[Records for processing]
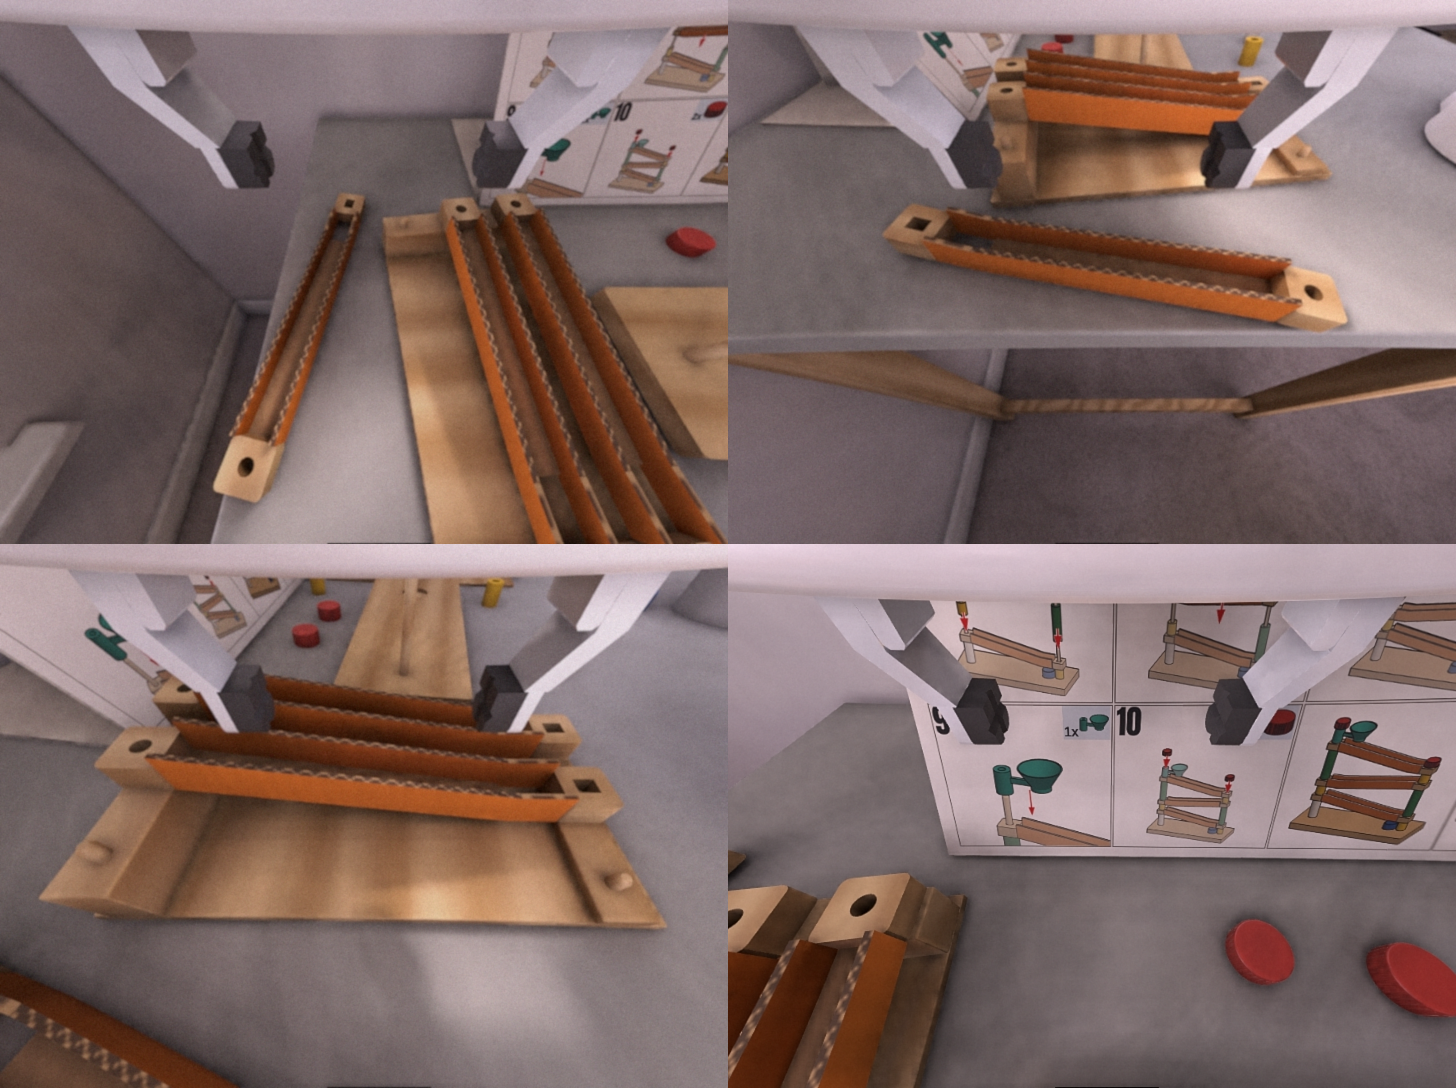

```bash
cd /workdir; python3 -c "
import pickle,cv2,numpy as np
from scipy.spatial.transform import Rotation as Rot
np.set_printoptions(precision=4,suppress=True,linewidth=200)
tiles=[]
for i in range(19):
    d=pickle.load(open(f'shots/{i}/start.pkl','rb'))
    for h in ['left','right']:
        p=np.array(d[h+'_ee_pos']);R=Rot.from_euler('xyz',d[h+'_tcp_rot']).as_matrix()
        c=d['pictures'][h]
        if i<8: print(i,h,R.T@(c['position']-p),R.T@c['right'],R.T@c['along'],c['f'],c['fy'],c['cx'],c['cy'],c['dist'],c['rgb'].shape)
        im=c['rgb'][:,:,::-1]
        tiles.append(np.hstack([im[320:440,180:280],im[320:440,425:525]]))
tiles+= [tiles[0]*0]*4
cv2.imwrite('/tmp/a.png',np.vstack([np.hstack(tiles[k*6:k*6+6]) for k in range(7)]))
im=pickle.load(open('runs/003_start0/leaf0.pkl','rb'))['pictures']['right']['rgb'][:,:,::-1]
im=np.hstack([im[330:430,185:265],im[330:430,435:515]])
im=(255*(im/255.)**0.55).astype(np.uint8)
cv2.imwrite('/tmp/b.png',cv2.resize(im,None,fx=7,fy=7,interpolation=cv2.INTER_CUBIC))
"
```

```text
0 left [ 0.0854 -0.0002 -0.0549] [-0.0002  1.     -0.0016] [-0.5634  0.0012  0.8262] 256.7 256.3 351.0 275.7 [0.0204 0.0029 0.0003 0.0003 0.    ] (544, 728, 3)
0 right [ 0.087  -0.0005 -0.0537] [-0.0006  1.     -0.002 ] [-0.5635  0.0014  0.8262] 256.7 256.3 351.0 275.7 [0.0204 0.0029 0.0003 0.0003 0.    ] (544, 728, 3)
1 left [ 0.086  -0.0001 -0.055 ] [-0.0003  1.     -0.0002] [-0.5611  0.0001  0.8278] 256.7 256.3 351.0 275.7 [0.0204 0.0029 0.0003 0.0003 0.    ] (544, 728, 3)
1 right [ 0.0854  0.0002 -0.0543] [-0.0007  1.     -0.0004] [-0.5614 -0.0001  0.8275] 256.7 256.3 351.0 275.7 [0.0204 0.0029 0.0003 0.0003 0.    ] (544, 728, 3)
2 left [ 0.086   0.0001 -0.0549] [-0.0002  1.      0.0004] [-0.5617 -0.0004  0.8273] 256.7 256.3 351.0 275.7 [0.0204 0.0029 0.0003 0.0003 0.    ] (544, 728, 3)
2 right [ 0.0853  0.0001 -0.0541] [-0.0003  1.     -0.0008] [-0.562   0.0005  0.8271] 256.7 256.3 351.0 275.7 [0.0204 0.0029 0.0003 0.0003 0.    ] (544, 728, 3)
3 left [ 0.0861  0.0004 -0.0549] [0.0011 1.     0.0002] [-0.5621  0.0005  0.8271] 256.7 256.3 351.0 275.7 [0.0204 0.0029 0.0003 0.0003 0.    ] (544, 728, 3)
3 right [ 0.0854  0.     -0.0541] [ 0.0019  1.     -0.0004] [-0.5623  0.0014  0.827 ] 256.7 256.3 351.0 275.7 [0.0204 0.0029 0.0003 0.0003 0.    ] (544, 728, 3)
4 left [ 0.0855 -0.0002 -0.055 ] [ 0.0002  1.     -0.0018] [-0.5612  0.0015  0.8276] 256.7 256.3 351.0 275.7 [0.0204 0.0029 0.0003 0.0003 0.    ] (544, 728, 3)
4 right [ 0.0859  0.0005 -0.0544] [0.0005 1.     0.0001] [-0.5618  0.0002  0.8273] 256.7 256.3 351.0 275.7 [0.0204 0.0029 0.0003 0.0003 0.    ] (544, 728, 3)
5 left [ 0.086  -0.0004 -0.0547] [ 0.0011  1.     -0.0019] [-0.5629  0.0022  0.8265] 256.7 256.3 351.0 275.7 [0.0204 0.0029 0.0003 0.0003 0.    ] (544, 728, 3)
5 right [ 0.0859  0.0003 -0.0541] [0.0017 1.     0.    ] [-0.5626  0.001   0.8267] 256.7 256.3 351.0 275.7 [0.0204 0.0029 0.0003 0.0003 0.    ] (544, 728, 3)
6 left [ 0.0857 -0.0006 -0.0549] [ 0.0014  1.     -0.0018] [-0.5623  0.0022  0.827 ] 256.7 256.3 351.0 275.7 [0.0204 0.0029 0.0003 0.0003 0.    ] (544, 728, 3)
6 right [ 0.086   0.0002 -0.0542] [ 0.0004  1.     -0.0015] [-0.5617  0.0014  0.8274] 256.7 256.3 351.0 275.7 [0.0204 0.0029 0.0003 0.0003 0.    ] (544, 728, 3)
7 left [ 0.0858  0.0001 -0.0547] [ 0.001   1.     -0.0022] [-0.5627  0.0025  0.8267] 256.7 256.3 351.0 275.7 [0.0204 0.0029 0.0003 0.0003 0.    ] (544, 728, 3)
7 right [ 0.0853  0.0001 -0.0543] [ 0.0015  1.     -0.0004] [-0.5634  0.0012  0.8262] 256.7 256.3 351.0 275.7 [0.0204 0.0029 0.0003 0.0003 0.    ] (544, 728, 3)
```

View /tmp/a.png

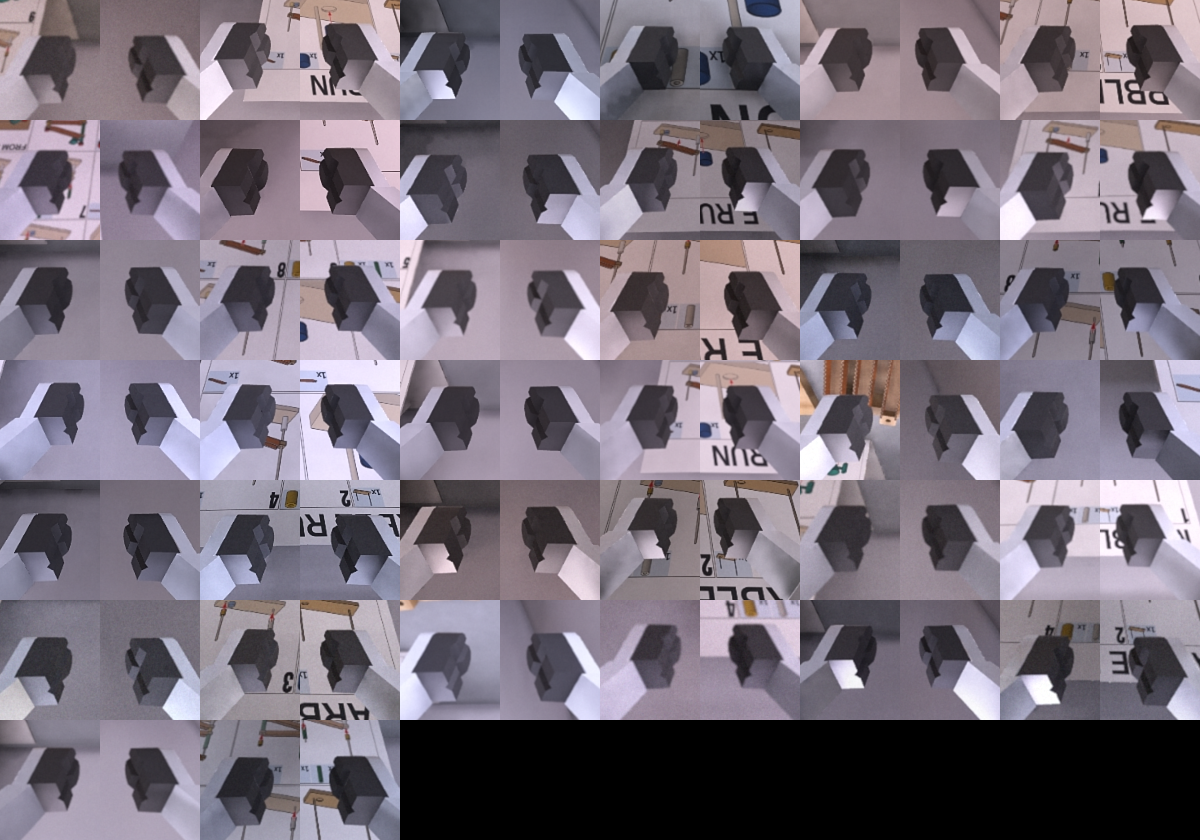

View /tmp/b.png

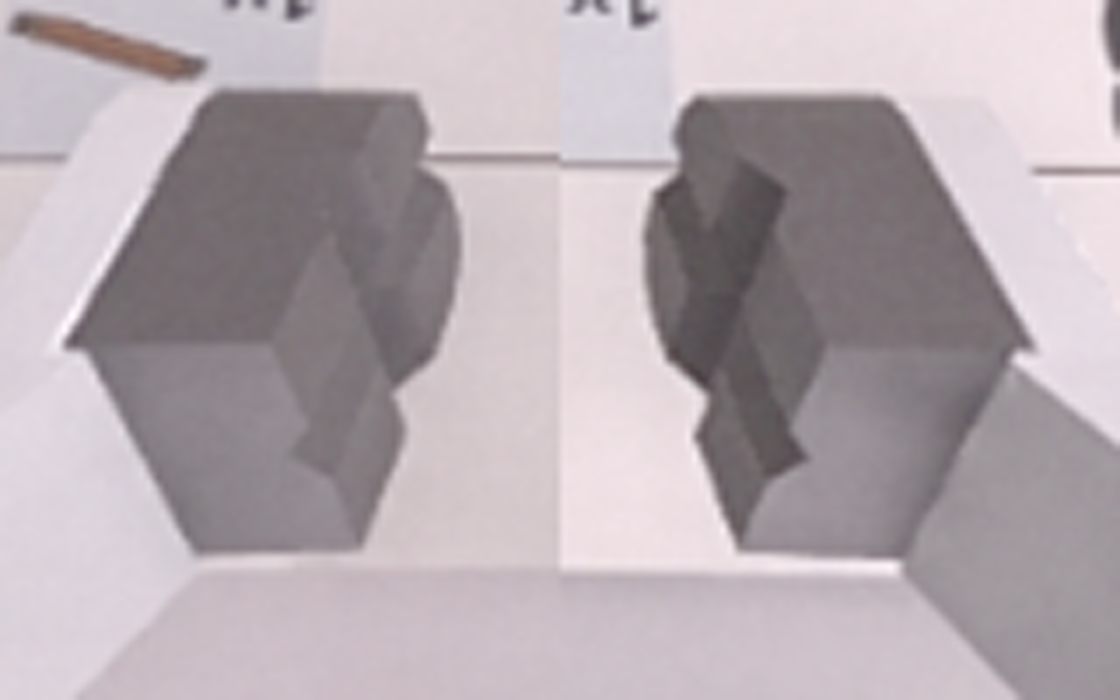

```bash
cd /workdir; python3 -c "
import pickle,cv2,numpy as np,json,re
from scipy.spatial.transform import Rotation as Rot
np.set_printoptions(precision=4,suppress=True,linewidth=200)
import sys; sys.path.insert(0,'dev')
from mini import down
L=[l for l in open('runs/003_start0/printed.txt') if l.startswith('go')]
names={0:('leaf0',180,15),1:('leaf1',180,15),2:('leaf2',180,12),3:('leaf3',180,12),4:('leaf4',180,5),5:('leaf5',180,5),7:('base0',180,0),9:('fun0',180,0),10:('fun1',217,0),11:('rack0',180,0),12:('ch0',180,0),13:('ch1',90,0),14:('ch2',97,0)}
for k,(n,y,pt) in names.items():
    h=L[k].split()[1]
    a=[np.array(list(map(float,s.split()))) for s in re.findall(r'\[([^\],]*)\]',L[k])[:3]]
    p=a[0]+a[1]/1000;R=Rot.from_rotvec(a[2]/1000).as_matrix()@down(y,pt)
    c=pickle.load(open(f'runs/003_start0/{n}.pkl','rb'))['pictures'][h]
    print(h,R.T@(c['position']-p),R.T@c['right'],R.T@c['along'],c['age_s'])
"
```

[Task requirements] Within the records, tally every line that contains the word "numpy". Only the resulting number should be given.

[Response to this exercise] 2